Iliotibial band syndrome (or ITB syndrome or ITBS) is a common running related injury in which the iliotibial band (a band of tissue that runs along the outside of the thigh and stabilizes the knee) becomes inflamed due to friction, causing pain along the outside of the knee and the lower thigh.
Iliotibial band syndrome is typically an overuse injury. The iliotibial band, which is a thick band of tissue that runs from the hip along the femur on the outer thigh, through the outside of the knee, and connects to the tibia (shin bone) below the knee, becomes inflamed due to repeated friction as the band rubs along the femoral condyle when flexing and extending the knee. This condition is most often seen in runners or athletes that run a good deal during their sport. ITBS can be caused by anything that causes an imbalance in biomechanics in the body, such as overpronation of the feet, differences in leg length, muscles tightness or weakness in the legs, pelvic tilt, bowleggedness, or running on a sloped or unbalanced surface or a circular track. The condition can also be caused by increasing the duration or intensity of training too quickly, overtraining, inadequate warming up prior to activity, returning from another injury too soon, or improper footwear.
The primary symptom of iliotibial band syndrome is pain that is felt along the outside of the knee joint, where the iliotibial band crosses from the femur to the tibia, stabilizing the knee. Pain is most often felt towards the top of the knee joint, but can also be felt below the knee or along the entire iliotibial band up to the hip. Initially pain may be felt towards the end of training, but eventually as the condition worsens it may be felt throughout all activity and even when at rest.
A medical professional will take a complete medical history and will perform a physical exam. Questions will also be asked related to the type and severity of symptoms, when they began, and what makes them better or worse. A medical exam will include feeling the area around the thigh and knee for tenderness and swelling and moving the knee in certain ways to determine when pain is felt. X-rays, ultrasound or magnetic resonance imaging (MRI) may be used to see if there are other conditions or injuries causing pain, but are not necessary for diagnosing this condition.
If you experience pain, tenderness, or swelling in your knee that does not improve following a period of rest and avoidance of activities that cause pain you should seek medical advice. If your symptoms are caused by a traumatic injury, such as a fall or hard blow, or pain is accompanied by immobility or redness, warmth, or fever you should seek immediate medical attention.

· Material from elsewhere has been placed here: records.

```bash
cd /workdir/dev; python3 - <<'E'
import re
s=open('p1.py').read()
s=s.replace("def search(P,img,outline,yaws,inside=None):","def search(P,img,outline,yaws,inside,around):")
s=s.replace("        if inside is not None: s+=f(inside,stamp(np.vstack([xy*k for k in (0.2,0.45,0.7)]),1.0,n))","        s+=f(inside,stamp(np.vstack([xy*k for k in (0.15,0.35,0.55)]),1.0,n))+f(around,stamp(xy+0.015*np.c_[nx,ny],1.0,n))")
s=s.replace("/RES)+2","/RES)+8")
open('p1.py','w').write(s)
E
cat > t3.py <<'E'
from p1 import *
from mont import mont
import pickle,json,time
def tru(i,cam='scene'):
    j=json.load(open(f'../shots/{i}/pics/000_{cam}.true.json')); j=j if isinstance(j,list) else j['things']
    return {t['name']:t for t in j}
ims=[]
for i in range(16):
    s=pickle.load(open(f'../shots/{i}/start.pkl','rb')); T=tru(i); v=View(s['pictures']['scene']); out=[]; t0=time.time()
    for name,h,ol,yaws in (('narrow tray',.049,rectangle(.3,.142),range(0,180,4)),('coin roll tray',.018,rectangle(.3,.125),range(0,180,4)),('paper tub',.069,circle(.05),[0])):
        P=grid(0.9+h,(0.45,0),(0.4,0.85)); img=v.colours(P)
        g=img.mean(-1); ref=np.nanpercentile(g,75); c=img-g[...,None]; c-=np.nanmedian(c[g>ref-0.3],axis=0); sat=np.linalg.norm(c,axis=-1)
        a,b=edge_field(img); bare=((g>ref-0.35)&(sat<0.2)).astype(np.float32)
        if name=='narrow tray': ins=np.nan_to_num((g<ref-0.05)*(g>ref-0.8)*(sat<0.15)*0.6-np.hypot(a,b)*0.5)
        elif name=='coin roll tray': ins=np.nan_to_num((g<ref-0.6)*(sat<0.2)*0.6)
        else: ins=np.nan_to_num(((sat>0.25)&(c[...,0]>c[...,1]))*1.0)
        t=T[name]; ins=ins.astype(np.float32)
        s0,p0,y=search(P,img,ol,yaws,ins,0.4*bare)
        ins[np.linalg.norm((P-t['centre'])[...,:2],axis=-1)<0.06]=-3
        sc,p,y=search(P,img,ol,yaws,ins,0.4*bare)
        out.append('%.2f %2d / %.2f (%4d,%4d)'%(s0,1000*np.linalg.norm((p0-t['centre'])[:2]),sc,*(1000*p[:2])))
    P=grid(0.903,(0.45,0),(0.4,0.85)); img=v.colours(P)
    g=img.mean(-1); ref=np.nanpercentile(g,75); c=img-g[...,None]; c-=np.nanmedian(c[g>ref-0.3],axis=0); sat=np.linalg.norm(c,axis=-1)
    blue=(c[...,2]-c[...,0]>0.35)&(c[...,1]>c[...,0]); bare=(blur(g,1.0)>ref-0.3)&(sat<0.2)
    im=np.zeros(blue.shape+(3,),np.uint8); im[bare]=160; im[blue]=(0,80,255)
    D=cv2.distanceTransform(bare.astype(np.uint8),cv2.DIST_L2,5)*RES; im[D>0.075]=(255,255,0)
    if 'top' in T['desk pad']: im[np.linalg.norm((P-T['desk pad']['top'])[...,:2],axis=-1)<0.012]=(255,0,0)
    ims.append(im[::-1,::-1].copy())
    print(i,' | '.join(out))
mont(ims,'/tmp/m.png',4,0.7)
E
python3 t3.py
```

Initial treatment of iliotibial band syndrome begins with rest, ice, compression and elevation of the affected leg. Nonsteroidal anti-inflammatory medications can be taken for pain and to reduce inflammation. Once the injury has had a brief time to heal, physical therapy is often recommended and may include strengthening, stretching and flexibility exercises, as well as ultrasound, massage therapy and myofascial release to help the tissues heal more quickly. Once activity is resumed, it is important to begin slowly, increase training gradually and avoid overtraining. Rest and recovery time between training is an important aspect of keeping the condition from returning. Surgery is rarely performed to treat ITBS and is a last resort option only if all other treatment methods fail to bring relief from symptoms.
Iliotibial band syndrome causes pain primarily along the outside of the knee joint, but can cause symptoms anywhere along the length of the iliotibial band, which begins in the pelvis, running through the hip, along the outer thigh and outside of the knee, and connecting to the tibia (shin bone) below the knee joint.
Most cases of iliotibial band syndrome respond to conservative treatments as long as the area is allowed sufficient rest from activity. Physical therapy is often an important part of a successful recovery. Since ITBS can become a chronic overuse injury, steps must be taken to avoid a recurrence of symptoms, including increasing duration and intensity of training gradually, avoiding overtraining, wearing proper footwear, performing stretching and strengthening exercises, and heeding any other advice provided by a medical professional or physical therapist for avoiding a recurrence of the injury.